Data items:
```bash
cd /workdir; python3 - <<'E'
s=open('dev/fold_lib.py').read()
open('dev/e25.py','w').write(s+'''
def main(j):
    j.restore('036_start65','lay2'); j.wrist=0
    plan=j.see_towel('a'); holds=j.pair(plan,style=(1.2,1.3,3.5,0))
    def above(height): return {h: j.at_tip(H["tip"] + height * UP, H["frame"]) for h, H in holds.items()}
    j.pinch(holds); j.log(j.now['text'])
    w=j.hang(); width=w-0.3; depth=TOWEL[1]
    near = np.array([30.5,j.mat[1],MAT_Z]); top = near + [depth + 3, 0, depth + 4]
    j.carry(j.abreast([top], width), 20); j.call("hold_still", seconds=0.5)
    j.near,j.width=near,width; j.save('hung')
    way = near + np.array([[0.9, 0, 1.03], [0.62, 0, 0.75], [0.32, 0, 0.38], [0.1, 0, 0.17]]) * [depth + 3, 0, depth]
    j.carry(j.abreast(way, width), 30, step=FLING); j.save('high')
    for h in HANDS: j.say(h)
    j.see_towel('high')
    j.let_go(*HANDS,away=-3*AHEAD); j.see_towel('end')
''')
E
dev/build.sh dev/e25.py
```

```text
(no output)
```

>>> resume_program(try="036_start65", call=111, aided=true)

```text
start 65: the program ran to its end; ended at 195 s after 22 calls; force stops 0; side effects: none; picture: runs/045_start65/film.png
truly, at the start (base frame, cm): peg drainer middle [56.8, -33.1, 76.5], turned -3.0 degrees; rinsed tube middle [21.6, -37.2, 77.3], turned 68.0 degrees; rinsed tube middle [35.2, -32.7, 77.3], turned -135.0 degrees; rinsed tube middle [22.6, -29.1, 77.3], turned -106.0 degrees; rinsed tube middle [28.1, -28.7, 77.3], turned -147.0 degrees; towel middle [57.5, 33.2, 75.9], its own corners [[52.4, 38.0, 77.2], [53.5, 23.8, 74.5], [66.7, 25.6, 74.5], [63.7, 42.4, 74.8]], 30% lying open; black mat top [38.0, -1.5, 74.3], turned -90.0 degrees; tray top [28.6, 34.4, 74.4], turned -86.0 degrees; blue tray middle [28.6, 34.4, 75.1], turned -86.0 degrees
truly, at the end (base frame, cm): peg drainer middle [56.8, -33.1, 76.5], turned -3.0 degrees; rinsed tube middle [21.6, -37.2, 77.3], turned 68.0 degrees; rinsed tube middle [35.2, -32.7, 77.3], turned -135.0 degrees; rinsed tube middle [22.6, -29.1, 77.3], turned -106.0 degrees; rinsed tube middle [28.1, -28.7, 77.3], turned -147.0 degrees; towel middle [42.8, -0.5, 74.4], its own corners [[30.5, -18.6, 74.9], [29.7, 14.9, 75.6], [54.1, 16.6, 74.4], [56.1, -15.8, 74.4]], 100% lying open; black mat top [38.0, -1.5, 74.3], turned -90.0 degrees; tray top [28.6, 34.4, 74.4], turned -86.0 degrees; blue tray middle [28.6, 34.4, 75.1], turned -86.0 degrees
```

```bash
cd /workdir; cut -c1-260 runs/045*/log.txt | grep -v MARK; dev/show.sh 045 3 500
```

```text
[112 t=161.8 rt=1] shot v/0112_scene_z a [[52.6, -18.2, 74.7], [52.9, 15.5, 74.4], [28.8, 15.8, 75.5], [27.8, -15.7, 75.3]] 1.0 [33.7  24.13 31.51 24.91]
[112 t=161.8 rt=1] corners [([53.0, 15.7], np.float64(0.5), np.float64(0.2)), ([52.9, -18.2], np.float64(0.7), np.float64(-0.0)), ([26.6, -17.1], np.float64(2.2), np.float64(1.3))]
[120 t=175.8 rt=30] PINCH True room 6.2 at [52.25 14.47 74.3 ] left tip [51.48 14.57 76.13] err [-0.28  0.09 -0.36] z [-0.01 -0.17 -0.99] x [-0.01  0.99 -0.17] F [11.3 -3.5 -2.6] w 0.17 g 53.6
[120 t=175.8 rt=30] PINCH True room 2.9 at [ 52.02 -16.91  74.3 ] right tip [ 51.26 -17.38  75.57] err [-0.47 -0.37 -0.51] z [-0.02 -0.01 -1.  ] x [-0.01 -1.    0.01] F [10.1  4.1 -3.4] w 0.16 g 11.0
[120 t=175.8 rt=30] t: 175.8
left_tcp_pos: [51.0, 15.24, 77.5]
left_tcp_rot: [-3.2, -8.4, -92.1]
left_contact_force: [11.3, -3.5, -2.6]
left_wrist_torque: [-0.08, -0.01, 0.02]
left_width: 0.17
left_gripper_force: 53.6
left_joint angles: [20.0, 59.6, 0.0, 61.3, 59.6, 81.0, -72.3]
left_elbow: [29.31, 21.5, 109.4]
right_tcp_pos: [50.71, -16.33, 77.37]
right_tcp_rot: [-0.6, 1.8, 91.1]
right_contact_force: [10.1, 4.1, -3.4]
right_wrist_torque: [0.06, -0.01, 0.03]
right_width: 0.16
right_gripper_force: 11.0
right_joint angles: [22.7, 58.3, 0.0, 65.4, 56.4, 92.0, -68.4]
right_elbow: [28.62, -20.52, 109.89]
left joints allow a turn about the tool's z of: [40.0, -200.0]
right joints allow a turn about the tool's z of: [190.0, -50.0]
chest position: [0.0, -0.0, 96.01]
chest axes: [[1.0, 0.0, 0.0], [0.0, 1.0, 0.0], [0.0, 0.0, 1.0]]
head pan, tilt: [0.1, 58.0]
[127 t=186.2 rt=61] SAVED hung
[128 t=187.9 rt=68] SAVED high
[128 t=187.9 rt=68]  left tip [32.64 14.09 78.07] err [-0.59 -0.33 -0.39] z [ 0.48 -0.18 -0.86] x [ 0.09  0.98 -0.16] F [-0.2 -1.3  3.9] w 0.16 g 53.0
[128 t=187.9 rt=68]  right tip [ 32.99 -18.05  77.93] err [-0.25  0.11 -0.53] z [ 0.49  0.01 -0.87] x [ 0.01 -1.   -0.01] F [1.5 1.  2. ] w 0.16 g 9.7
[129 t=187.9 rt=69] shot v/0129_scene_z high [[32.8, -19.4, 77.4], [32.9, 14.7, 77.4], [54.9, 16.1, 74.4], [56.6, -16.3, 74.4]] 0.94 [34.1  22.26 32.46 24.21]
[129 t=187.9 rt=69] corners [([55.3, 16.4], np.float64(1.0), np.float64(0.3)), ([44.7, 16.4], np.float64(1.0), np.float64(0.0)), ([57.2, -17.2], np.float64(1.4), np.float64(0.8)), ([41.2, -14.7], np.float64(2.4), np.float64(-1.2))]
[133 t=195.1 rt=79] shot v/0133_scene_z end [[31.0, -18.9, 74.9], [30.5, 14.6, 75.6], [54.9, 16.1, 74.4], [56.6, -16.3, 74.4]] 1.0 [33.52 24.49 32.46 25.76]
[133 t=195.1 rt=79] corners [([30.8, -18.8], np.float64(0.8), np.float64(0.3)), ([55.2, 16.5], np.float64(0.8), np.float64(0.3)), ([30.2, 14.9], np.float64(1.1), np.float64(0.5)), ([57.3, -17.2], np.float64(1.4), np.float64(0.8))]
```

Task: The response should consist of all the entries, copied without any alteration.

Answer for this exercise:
```bash
cd /workdir; python3 - <<'E'
s=open('dev/fold_lib.py').read()
open('dev/e25.py','w').write(s+'''
def main(j):
    j.restore('036_start65','lay2'); j.wrist=0
    plan=j.see_towel('a'); holds=j.pair(plan,style=(1.2,1.3,3.5,0))
    def above(height): return {h: j.at_tip(H["tip"] + height * UP, H["frame"]) for h, H in holds.items()}
    j.pinch(holds); j.log(j.now['text'])
    w=j.hang(); width=w-0.3; depth=TOWEL[1]
    near = np.array([30.5,j.mat[1],MAT_Z]); top = near + [depth + 3, 0, depth + 4]
    j.carry(j.abreast([top], width), 20); j.call("hold_still", seconds=0.5)
    j.near,j.width=near,width; j.save('hung')
    way = near + np.array([[0.9, 0, 1.03], [0.62, 0, 0.75], [0.32, 0, 0.38], [0.1, 0, 0.17]]) * [depth + 3, 0, depth]
    j.carry(j.abreast(way, width), 30, step=FLING); j.save('high')
    for h in HANDS: j.say(h)
    j.see_towel('high')
    j.let_go(*HANDS,away=-3*AHEAD); j.see_towel('end')
''')
E
dev/build.sh dev/e25.py
```

```text
(no output)
```

>>> resume_program(try="036_start65", call=111, aided=true)

```text
start 65: the program ran to its end; ended at 195 s after 22 calls; force stops 0; side effects: none; picture: runs/045_start65/film.png
truly, at the start (base frame, cm): peg drainer middle [56.8, -33.1, 76.5], turned -3.0 degrees; rinsed tube middle [21.6, -37.2, 77.3], turned 68.0 degrees; rinsed tube middle [35.2, -32.7, 77.3], turned -135.0 degrees; rinsed tube middle [22.6, -29.1, 77.3], turned -106.0 degrees; rinsed tube middle [28.1, -28.7, 77.3], turned -147.0 degrees; towel middle [57.5, 33.2, 75.9], its own corners [[52.4, 38.0, 77.2], [53.5, 23.8, 74.5], [66.7, 25.6, 74.5], [63.7, 42.4, 74.8]], 30% lying open; black mat top [38.0, -1.5, 74.3], turned -90.0 degrees; tray top [28.6, 34.4, 74.4], turned -86.0 degrees; blue tray middle [28.6, 34.4, 75.1], turned -86.0 degrees
truly, at the end (base frame, cm): peg drainer middle [56.8, -33.1, 76.5], turned -3.0 degrees; rinsed tube middle [21.6, -37.2, 77.3], turned 68.0 degrees; rinsed tube middle [35.2, -32.7, 77.3], turned -135.0 degrees; rinsed tube middle [22.6, -29.1, 77.3], turned -106.0 degrees; rinsed tube middle [28.1, -28.7, 77.3], turned -147.0 degrees; towel middle [42.8, -0.5, 74.4], its own corners [[30.5, -18.6, 74.9], [29.7, 14.9, 75.6], [54.1, 16.6, 74.4], [56.1, -15.8, 74.4]], 100% lying open; black mat top [38.0, -1.5, 74.3], turned -90.0 degrees; tray top [28.6, 34.4, 74.4], turned -86.0 degrees; blue tray middle [28.6, 34.4, 75.1], turned -86.0 degrees
```

```bash
cd /workdir; cut -c1-260 runs/045*/log.txt | grep -v MARK; dev/show.sh 045 3 500
```

```text
[112 t=161.8 rt=1] shot v/0112_scene_z a [[52.6, -18.2, 74.7], [52.9, 15.5, 74.4], [28.8, 15.8, 75.5], [27.8, -15.7, 75.3]] 1.0 [33.7  24.13 31.51 24.91]
[112 t=161.8 rt=1] corners [([53.0, 15.7], np.float64(0.5), np.float64(0.2)), ([52.9, -18.2], np.float64(0.7), np.float64(-0.0)), ([26.6, -17.1], np.float64(2.2), np.float64(1.3))]
[120 t=175.8 rt=30] PINCH True room 6.2 at [52.25 14.47 74.3 ] left tip [51.48 14.57 76.13] err [-0.28  0.09 -0.36] z [-0.01 -0.17 -0.99] x [-0.01  0.99 -0.17] F [11.3 -3.5 -2.6] w 0.17 g 53.6
[120 t=175.8 rt=30] PINCH True room 2.9 at [ 52.02 -16.91  74.3 ] right tip [ 51.26 -17.38  75.57] err [-0.47 -0.37 -0.51] z [-0.02 -0.01 -1.  ] x [-0.01 -1.    0.01] F [10.1  4.1 -3.4] w 0.16 g 11.0
[120 t=175.8 rt=30] t: 175.8
left_tcp_pos: [51.0, 15.24, 77.5]
left_tcp_rot: [-3.2, -8.4, -92.1]
left_contact_force: [11.3, -3.5, -2.6]
left_wrist_torque: [-0.08, -0.01, 0.02]
left_width: 0.17
left_gripper_force: 53.6
left_joint angles: [20.0, 59.6, 0.0, 61.3, 59.6, 81.0, -72.3]
left_elbow: [29.31, 21.5, 109.4]
right_tcp_pos: [50.71, -16.33, 77.37]
right_tcp_rot: [-0.6, 1.8, 91.1]
right_contact_force: [10.1, 4.1, -3.4]
right_wrist_torque: [0.06, -0.01, 0.03]
right_width: 0.16
right_gripper_force: 11.0
right_joint angles: [22.7, 58.3, 0.0, 65.4, 56.4, 92.0, -68.4]
right_elbow: [28.62, -20.52, 109.89]
left joints allow a turn about the tool's z of: [40.0, -200.0]
right joints allow a turn about the tool's z of: [190.0, -50.0]
chest position: [0.0, -0.0, 96.01]
chest axes: [[1.0, 0.0, 0.0], [0.0, 1.0, 0.0], [0.0, 0.0, 1.0]]
head pan, tilt: [0.1, 58.0]
[127 t=186.2 rt=61] SAVED hung
[128 t=187.9 rt=68] SAVED high
[128 t=187.9 rt=68]  left tip [32.64 14.09 78.07] err [-0.59 -0.33 -0.39] z [ 0.48 -0.18 -0.86] x [ 0.09  0.98 -0.16] F [-0.2 -1.3  3.9] w 0.16 g 53.0
[128 t=187.9 rt=68]  right tip [ 32.99 -18.05  77.93] err [-0.25  0.11 -0.53] z [ 0.49  0.01 -0.87] x [ 0.01 -1.   -0.01] F [1.5 1.  2. ] w 0.16 g 9.7
[129 t=187.9 rt=69] shot v/0129_scene_z high [[32.8, -19.4, 77.4], [32.9, 14.7, 77.4], [54.9, 16.1, 74.4], [56.6, -16.3, 74.4]] 0.94 [34.1  22.26 32.46 24.21]
[129 t=187.9 rt=69] corners [([55.3, 16.4], np.float64(1.0), np.float64(0.3)), ([44.7, 16.4], np.float64(1.0), np.float64(0.0)), ([57.2, -17.2], np.float64(1.4), np.float64(0.8)), ([41.2, -14.7], np.float64(2.4), np.float64(-1.2))]
[133 t=195.1 rt=79] shot v/0133_scene_z end [[31.0, -18.9, 74.9], [30.5, 14.6, 75.6], [54.9, 16.1, 74.4], [56.6, -16.3, 74.4]] 1.0 [33.52 24.49 32.46 25.76]
[133 t=195.1 rt=79] corners [([30.8, -18.8], np.float64(0.8), np.float64(0.3)), ([55.2, 16.5], np.float64(0.8), np.float64(0.3)), ([30.2, 14.9], np.float64(1.1), np.float64(0.5)), ([57.3, -17.2], np.float64(1.4), np.float64(0.8))]
```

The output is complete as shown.